Gene therapy also has the potential to be tumorigenic (Donsante et al., 2001) and stem cells have tumorigenic tendencies (Le Belle and Svendsen, 2002; Ruiz et al., 2002). Stem cell transplantation into the brain has also been shown to result in hyperplasia and atypical integration (Zheng et al., 2002). As a result, animals that undergo stem cell or gene therapy should be monitored acutely for immune reactions and chronically for tumor development and neurological dysfunction caused by hyperplasia or atypical integration. A plan for monitoring expected and unexpected consequences should be developed (see Chapter 3).

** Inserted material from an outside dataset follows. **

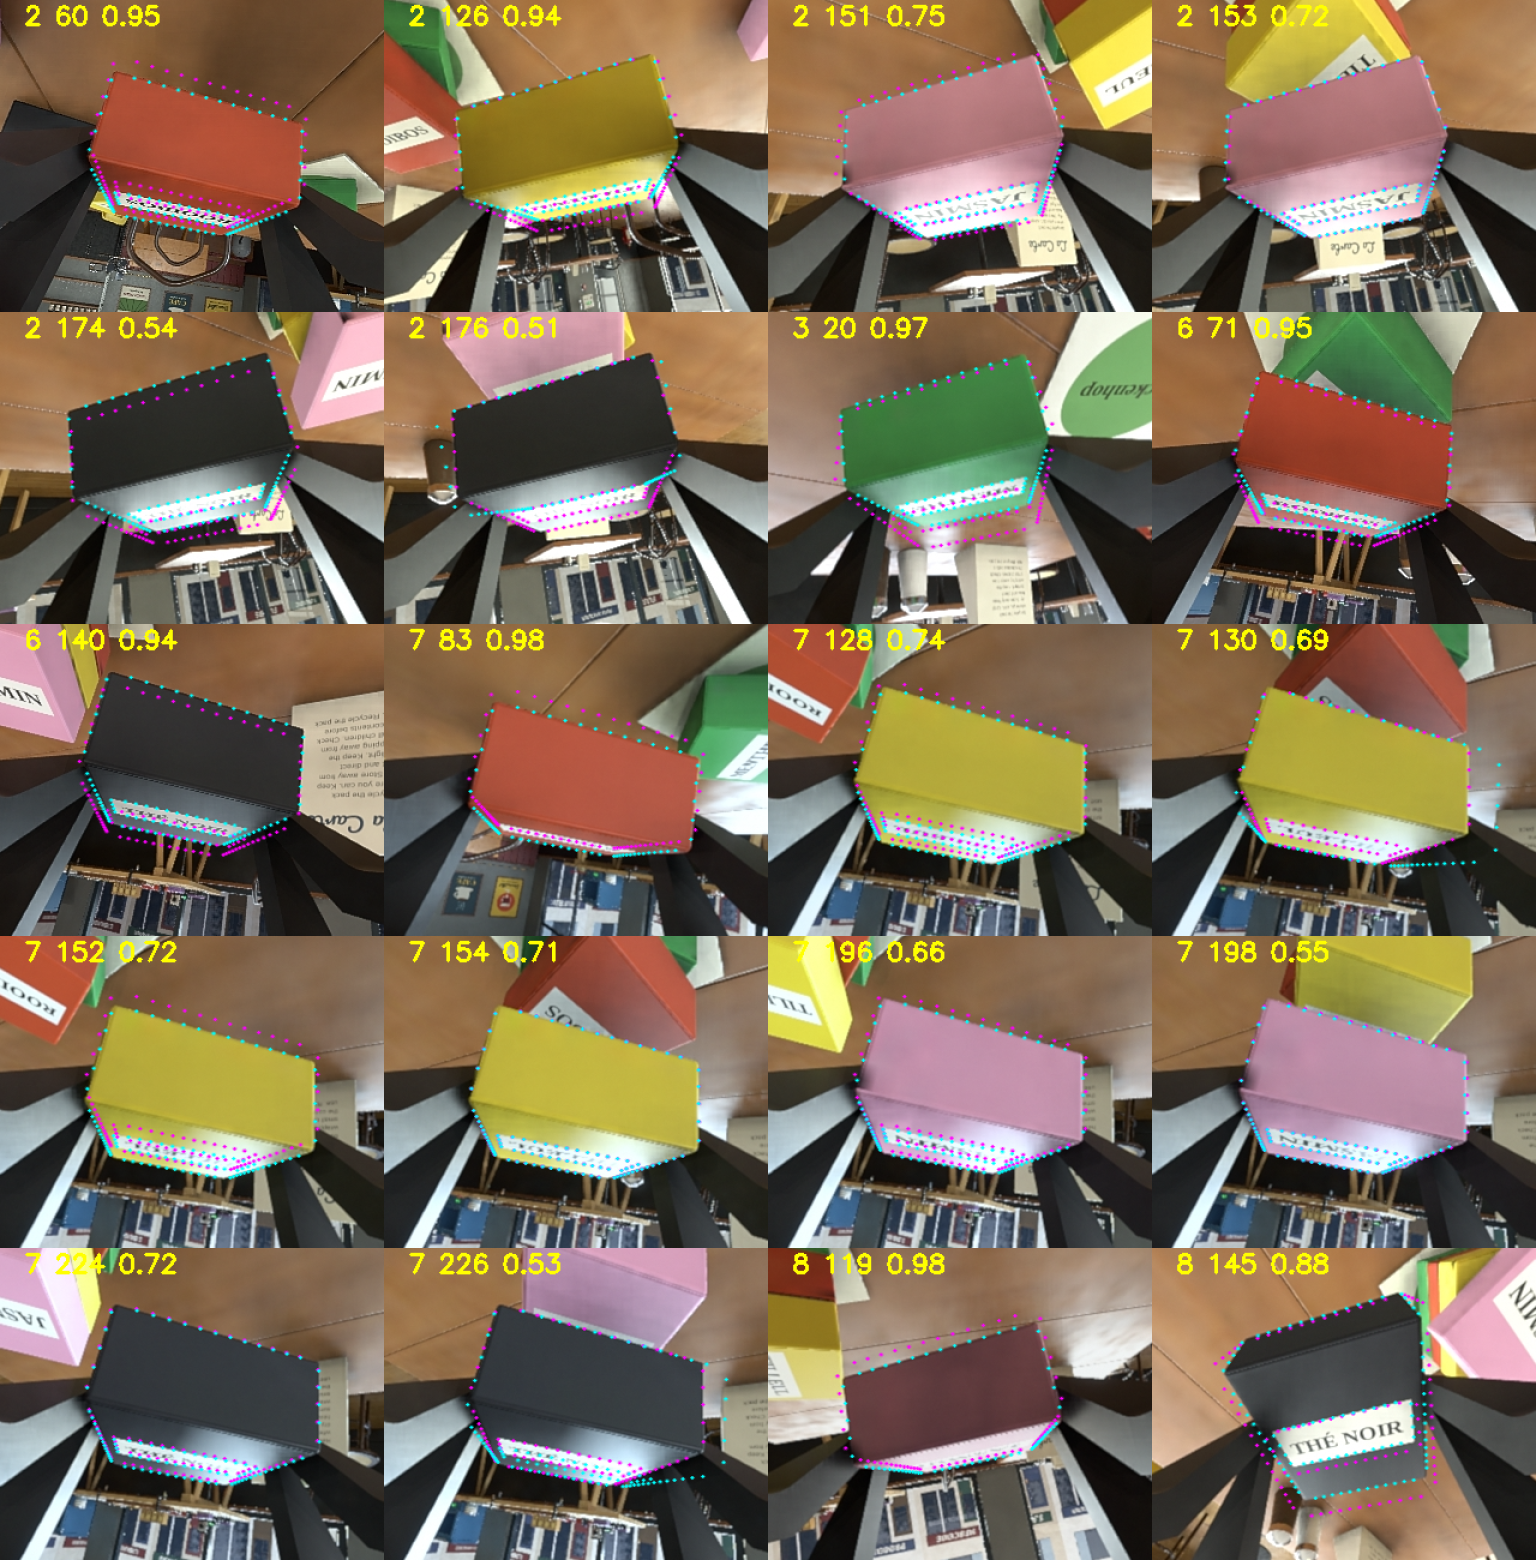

Occupational Health and Safety
The potential for unexpected consequences of gene therapy extends to the potential for infection of researchers, animal-care technicians, and other laboratory-animal species with the recombinant DNA under investigation. To manage the potential risks, NIH produced Guidelines for Research Involving Recombinant DNA Molecules (NIH, 1998). That document identified which kinds of experiments involving recombinant DNA required institutional biosafety committee approval or notification. Some of the designated experiments include research involving transgenic rodents and the use of infectious DNA or RNA viruses. Appendix Q of the document identifies the physical and biologic containment requirements for handling animals involved in recombinant-DNA research.